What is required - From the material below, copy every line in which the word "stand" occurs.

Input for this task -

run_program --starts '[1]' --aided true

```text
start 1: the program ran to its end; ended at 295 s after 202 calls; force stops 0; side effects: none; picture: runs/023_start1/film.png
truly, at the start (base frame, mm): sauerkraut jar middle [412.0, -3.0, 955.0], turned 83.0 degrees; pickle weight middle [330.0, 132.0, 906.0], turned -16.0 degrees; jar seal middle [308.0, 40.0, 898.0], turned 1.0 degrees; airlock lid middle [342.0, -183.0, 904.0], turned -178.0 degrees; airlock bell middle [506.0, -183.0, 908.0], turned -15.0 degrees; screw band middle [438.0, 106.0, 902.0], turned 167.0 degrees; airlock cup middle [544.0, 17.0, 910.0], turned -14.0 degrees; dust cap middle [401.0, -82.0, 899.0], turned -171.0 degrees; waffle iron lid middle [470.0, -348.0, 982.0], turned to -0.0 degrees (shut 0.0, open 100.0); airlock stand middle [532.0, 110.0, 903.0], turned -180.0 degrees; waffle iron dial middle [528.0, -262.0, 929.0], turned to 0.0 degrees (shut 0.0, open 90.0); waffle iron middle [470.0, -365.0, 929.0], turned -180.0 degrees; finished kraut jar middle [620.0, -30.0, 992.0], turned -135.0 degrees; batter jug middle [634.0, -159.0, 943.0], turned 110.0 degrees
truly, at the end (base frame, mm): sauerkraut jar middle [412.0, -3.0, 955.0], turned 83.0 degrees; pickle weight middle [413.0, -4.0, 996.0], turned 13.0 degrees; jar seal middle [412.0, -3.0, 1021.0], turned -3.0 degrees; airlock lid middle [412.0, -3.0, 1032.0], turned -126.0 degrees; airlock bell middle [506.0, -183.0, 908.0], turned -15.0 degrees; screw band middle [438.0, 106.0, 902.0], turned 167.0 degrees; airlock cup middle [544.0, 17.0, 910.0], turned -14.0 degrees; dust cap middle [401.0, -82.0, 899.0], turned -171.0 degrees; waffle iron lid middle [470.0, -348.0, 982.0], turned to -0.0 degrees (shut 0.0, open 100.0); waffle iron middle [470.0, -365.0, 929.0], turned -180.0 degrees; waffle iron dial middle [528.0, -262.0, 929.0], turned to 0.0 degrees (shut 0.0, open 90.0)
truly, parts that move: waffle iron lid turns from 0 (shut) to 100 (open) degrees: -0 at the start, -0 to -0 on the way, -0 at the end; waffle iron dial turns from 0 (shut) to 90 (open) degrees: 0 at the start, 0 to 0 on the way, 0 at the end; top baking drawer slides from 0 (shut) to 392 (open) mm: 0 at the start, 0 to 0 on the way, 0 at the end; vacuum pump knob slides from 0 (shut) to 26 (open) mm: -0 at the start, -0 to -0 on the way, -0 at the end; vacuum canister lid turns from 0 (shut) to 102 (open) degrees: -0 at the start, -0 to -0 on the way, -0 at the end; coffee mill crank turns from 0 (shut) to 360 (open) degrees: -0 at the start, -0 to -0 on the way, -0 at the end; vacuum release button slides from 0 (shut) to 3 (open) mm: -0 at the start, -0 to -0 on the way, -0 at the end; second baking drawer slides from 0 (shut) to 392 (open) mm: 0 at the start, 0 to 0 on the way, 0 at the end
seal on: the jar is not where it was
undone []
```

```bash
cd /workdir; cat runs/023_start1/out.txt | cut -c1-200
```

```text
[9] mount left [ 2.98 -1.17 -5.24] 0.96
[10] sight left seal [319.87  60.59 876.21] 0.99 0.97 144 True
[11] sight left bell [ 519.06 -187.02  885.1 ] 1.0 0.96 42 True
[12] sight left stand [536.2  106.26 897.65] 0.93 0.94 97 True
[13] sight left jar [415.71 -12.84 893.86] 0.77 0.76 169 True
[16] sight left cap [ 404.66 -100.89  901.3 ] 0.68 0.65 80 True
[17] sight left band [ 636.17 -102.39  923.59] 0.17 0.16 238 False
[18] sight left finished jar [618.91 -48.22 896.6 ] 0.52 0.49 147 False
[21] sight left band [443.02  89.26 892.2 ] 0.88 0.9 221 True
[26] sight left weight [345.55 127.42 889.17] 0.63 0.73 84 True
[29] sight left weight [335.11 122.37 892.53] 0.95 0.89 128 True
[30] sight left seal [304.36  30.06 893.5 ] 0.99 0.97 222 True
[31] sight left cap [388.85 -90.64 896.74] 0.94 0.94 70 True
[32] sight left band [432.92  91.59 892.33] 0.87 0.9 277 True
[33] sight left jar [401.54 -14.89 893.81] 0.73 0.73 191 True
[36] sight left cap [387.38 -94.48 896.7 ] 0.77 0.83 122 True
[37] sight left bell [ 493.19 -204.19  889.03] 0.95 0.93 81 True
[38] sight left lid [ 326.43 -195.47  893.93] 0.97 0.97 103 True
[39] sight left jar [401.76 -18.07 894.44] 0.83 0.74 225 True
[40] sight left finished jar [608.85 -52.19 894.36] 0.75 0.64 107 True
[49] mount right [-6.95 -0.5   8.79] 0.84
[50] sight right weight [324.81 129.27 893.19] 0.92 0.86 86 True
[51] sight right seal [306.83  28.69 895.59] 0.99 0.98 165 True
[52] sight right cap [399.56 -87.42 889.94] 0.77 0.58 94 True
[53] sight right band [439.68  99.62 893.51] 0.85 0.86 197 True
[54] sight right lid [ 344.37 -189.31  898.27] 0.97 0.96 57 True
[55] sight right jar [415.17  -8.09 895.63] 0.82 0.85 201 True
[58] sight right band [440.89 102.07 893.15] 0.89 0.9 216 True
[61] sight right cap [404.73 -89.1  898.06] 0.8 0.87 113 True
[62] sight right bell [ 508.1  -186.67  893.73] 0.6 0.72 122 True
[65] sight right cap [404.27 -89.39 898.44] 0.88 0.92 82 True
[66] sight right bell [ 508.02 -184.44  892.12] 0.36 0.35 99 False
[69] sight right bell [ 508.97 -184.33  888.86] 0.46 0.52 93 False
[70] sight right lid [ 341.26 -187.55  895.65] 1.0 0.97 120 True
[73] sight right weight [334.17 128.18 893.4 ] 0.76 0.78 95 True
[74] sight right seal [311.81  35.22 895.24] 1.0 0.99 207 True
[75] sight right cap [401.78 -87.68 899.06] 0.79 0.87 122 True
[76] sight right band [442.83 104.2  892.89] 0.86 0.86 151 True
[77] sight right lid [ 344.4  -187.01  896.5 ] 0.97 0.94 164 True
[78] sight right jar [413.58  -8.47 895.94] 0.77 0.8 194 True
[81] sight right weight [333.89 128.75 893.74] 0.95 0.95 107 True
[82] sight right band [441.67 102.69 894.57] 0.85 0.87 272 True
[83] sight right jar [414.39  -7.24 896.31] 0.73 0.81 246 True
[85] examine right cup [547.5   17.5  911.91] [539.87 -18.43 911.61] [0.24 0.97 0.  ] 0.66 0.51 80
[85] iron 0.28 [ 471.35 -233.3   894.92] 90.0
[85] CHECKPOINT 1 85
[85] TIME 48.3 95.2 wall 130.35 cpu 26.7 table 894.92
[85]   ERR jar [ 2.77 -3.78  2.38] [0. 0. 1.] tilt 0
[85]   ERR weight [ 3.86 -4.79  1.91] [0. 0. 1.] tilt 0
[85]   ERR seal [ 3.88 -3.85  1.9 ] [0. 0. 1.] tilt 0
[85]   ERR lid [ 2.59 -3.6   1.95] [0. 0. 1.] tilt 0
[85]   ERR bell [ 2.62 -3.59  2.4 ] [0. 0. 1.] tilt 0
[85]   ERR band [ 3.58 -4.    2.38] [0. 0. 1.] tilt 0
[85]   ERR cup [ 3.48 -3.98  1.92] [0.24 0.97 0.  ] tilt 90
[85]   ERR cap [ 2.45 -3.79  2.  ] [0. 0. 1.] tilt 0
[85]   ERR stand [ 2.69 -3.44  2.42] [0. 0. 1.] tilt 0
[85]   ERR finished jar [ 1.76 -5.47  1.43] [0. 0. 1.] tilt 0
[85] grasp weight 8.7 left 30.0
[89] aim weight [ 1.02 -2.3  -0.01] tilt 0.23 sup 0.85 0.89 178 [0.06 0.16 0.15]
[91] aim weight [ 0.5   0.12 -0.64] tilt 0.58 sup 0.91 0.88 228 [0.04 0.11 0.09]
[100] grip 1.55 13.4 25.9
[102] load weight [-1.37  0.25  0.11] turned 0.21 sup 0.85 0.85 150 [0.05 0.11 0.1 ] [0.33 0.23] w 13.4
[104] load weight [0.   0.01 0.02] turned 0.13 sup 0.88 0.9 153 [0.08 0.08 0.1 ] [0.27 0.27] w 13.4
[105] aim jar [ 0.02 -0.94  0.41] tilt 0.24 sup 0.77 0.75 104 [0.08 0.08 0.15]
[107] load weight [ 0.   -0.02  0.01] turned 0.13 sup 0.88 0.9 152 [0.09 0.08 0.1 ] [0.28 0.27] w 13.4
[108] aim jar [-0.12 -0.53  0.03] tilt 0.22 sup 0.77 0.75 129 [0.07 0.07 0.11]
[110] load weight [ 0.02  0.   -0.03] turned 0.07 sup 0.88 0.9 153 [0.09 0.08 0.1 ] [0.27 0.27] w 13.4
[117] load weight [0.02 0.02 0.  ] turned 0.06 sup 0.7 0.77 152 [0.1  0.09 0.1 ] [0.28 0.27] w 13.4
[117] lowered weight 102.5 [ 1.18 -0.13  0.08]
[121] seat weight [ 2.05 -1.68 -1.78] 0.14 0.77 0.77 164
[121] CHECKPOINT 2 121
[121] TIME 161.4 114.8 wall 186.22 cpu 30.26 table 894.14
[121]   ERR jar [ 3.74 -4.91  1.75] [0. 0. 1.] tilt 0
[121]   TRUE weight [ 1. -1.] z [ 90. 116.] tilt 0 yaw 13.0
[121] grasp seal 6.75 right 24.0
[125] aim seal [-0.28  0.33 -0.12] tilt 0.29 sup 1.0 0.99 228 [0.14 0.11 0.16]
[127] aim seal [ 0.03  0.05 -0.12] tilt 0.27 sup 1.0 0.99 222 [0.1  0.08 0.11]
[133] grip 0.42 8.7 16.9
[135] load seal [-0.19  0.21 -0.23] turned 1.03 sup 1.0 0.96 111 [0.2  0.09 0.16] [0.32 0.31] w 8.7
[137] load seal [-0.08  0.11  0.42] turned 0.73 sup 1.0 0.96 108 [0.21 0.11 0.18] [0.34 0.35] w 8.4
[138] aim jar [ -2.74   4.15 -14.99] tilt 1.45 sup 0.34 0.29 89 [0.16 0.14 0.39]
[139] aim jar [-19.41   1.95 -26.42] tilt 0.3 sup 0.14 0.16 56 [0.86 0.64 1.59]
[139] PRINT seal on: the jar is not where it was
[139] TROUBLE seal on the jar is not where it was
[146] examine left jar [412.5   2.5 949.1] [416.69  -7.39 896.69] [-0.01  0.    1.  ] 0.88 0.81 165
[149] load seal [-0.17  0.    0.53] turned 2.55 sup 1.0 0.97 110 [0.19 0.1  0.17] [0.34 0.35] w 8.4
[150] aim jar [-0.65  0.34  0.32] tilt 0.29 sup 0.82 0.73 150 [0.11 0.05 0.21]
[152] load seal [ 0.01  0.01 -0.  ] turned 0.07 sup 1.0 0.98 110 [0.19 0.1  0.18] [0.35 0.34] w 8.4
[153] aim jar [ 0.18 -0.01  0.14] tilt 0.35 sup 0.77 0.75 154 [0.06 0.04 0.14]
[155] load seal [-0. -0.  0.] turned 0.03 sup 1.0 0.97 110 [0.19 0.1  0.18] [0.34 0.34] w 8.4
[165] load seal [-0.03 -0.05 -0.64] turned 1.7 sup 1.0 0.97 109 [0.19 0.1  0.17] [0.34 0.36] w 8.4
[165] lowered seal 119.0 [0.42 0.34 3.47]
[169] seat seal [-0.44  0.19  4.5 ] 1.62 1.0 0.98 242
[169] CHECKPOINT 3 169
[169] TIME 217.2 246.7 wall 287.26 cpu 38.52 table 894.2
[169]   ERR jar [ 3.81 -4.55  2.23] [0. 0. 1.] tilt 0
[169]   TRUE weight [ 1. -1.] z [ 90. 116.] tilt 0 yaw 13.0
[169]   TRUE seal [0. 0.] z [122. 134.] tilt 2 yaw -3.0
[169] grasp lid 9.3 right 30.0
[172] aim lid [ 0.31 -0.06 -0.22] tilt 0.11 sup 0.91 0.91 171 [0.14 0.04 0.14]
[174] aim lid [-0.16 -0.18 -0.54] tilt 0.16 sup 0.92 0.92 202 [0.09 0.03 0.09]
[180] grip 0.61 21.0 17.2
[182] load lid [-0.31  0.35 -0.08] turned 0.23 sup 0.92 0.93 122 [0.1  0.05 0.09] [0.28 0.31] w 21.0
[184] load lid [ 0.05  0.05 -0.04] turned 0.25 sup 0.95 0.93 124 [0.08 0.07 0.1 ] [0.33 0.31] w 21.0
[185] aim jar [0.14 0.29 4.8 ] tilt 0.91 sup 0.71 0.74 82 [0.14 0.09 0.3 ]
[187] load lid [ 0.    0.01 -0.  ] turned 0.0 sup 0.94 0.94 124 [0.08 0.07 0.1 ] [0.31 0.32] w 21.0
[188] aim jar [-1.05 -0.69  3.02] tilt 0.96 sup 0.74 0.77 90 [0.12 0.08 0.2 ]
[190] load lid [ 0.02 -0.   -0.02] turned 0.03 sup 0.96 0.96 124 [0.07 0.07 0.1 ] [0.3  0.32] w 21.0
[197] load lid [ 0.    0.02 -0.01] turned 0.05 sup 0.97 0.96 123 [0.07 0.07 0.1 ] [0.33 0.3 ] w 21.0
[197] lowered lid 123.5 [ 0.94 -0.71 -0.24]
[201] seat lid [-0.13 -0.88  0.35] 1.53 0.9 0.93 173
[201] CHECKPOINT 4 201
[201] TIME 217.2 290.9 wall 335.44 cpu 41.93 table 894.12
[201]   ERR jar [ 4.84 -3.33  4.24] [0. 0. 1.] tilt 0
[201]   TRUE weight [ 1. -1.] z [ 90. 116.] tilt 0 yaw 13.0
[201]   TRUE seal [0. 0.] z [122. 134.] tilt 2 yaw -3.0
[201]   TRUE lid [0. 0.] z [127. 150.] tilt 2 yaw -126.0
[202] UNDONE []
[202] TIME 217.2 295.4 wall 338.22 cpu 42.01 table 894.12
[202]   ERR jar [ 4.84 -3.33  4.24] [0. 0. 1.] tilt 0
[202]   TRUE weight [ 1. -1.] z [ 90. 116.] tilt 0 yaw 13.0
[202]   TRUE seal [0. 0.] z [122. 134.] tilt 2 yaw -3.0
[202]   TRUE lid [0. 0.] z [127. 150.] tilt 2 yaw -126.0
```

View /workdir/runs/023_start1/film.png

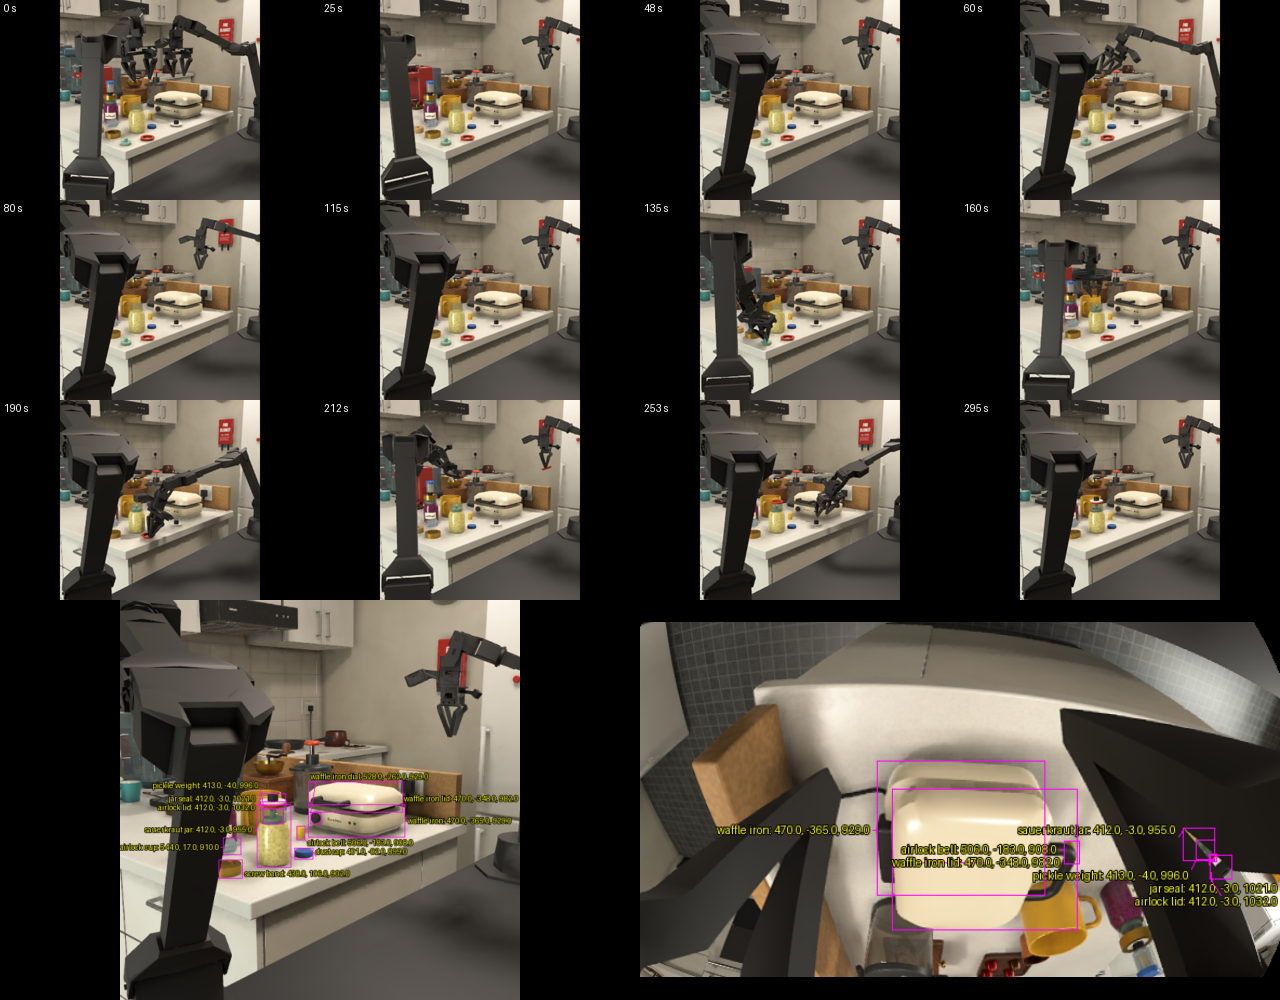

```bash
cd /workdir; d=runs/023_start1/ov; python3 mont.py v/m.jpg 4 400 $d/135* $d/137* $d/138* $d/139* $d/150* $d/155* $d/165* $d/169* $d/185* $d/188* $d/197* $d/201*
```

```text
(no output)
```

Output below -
truly, at the start (base frame, mm): sauerkraut jar middle [412.0, -3.0, 955.0], turned 83.0 degrees; pickle weight middle [330.0, 132.0, 906.0], turned -16.0 degrees; jar seal middle [308.0, 40.0, 898.0], turned 1.0 degrees; airlock lid middle [342.0, -183.0, 904.0], turned -178.0 degrees; airlock bell middle [506.0, -183.0, 908.0], turned -15.0 degrees; screw band middle [438.0, 106.0, 902.0], turned 167.0 degrees; airlock cup middle [544.0, 17.0, 910.0], turned -14.0 degrees; dust cap middle [401.0, -82.0, 899.0], turned -171.0 degrees; waffle iron lid middle [470.0, -348.0, 982.0], turned to -0.0 degrees (shut 0.0, open 100.0); airlock stand middle [532.0, 110.0, 903.0], turned -180.0 degrees; waffle iron dial middle [528.0, -262.0, 929.0], turned to 0.0 degrees (shut 0.0, open 90.0); waffle iron middle [470.0, -365.0, 929.0], turned -180.0 degrees; finished kraut jar middle [620.0, -30.0, 992.0], turned -135.0 degrees; batter jug middle [634.0, -159.0, 943.0], turned 110.0 degrees
[12] sight left stand [536.2  106.26 897.65] 0.93 0.94 97 True
[85]   ERR stand [ 2.69 -3.44  2.42] [0. 0. 1.] tilt 0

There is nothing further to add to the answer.